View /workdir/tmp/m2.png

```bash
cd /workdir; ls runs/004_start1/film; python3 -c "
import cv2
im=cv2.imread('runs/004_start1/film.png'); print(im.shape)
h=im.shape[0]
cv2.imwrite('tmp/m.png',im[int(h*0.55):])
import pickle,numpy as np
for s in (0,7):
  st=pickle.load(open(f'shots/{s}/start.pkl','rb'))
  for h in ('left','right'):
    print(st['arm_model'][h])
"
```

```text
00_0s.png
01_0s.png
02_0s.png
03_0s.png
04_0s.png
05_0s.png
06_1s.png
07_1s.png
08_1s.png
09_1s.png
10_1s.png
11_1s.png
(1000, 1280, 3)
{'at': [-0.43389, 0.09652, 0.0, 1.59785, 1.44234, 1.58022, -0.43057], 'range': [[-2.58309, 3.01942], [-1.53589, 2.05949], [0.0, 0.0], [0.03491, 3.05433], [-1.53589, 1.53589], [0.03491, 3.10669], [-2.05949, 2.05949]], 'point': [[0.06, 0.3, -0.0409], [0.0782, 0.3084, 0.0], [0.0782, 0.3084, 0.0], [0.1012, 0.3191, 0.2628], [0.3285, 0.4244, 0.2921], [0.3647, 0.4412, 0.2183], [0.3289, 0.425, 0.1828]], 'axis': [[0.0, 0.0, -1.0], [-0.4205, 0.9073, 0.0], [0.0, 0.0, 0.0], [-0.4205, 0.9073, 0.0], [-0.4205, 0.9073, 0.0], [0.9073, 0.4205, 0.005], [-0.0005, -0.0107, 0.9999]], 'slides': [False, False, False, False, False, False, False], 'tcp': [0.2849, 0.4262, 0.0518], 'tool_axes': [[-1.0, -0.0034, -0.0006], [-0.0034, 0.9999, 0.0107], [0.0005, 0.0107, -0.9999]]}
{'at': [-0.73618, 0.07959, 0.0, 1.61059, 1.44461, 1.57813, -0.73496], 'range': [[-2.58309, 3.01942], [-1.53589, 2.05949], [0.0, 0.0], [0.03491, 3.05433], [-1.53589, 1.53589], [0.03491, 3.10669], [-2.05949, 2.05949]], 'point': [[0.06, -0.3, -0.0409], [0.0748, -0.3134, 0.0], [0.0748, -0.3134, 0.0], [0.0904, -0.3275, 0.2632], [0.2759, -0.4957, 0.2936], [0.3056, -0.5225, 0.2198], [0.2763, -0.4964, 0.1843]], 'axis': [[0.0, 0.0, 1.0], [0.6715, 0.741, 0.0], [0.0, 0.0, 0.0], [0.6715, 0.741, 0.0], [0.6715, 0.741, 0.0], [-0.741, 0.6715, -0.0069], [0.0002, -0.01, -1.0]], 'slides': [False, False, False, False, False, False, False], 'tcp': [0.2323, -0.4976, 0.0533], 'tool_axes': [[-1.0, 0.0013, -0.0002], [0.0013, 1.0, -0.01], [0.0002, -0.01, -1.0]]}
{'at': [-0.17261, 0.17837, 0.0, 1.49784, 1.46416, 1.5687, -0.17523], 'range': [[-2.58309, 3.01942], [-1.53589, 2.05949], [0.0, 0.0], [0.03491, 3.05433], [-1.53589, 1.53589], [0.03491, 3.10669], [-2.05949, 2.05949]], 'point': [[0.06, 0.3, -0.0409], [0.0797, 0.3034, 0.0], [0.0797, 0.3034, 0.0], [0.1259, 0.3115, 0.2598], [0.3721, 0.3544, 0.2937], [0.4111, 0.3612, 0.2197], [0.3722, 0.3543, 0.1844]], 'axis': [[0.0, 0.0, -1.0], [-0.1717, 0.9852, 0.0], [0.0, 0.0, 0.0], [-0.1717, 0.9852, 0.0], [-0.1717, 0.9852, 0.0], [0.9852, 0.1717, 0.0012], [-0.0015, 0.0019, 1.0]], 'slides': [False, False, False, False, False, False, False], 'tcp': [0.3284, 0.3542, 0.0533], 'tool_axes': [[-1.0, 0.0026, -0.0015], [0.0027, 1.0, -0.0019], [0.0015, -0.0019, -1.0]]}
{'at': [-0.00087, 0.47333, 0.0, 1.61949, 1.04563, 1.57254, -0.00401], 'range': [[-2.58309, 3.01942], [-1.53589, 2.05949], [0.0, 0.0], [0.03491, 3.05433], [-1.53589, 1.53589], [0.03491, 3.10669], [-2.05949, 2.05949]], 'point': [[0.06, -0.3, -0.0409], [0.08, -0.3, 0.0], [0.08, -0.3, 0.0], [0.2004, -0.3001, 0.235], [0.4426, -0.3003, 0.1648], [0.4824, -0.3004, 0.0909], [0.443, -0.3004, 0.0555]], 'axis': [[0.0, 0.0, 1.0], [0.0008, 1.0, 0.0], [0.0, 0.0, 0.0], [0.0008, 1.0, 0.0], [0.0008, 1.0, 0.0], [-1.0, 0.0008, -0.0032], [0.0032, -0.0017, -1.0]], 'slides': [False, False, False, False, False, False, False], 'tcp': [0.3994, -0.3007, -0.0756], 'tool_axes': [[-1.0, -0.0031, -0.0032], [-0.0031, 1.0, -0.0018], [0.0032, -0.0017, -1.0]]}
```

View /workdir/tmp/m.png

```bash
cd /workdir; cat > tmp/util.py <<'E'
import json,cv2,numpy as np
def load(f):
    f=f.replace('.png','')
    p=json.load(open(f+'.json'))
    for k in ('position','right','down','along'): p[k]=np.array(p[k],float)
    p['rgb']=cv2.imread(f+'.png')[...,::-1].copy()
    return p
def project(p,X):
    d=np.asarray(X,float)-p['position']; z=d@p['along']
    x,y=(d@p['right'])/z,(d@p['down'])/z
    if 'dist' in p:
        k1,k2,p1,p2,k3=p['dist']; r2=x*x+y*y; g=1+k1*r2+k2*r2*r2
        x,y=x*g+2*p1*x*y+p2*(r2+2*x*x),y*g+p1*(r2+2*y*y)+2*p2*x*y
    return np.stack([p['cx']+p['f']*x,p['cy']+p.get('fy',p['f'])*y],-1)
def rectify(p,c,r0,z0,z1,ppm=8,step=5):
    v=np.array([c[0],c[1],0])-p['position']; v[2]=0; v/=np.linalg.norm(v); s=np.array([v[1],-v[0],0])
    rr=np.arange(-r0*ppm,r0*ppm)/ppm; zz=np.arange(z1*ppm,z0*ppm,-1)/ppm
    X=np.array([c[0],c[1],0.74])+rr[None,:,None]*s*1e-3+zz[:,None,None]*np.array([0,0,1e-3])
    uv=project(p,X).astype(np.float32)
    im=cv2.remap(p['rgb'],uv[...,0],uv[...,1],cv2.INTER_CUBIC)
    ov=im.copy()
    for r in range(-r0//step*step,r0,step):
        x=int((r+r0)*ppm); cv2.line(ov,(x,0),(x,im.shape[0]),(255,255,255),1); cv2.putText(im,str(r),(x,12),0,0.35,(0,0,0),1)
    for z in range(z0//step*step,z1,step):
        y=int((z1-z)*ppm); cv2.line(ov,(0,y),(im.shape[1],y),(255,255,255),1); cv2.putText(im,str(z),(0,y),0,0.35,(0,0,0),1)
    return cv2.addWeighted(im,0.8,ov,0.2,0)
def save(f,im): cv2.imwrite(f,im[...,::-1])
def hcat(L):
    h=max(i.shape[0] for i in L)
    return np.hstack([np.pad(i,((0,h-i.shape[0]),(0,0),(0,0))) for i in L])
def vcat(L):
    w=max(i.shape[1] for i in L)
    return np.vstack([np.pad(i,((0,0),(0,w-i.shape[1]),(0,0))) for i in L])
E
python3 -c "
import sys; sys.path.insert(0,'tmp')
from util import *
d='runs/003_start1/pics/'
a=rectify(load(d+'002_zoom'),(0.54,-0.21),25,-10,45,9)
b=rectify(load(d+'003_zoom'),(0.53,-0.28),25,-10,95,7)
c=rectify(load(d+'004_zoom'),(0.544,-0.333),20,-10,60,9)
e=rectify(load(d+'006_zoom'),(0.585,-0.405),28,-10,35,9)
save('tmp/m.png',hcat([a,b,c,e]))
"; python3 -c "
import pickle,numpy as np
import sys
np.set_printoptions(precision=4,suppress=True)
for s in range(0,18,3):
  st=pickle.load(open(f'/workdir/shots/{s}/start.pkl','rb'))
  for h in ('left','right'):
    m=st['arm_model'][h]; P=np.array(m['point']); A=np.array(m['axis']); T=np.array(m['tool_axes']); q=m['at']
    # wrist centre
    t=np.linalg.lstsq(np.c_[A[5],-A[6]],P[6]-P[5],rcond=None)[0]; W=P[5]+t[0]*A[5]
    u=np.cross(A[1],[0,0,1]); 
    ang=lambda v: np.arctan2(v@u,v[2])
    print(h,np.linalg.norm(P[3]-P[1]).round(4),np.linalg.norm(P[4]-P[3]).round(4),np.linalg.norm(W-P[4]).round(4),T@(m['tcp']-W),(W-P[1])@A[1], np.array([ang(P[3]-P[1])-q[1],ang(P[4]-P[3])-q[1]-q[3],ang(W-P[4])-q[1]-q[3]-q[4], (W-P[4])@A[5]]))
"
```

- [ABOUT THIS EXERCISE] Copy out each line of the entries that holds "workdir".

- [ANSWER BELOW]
View /workdir/tmp/m2.png
cd /workdir; ls runs/004_start1/film; python3 -c "
View /workdir/tmp/m.png
cd /workdir; cat > tmp/util.py <<'E'
  st=pickle.load(open(f'/workdir/shots/{s}/start.pkl','rb'))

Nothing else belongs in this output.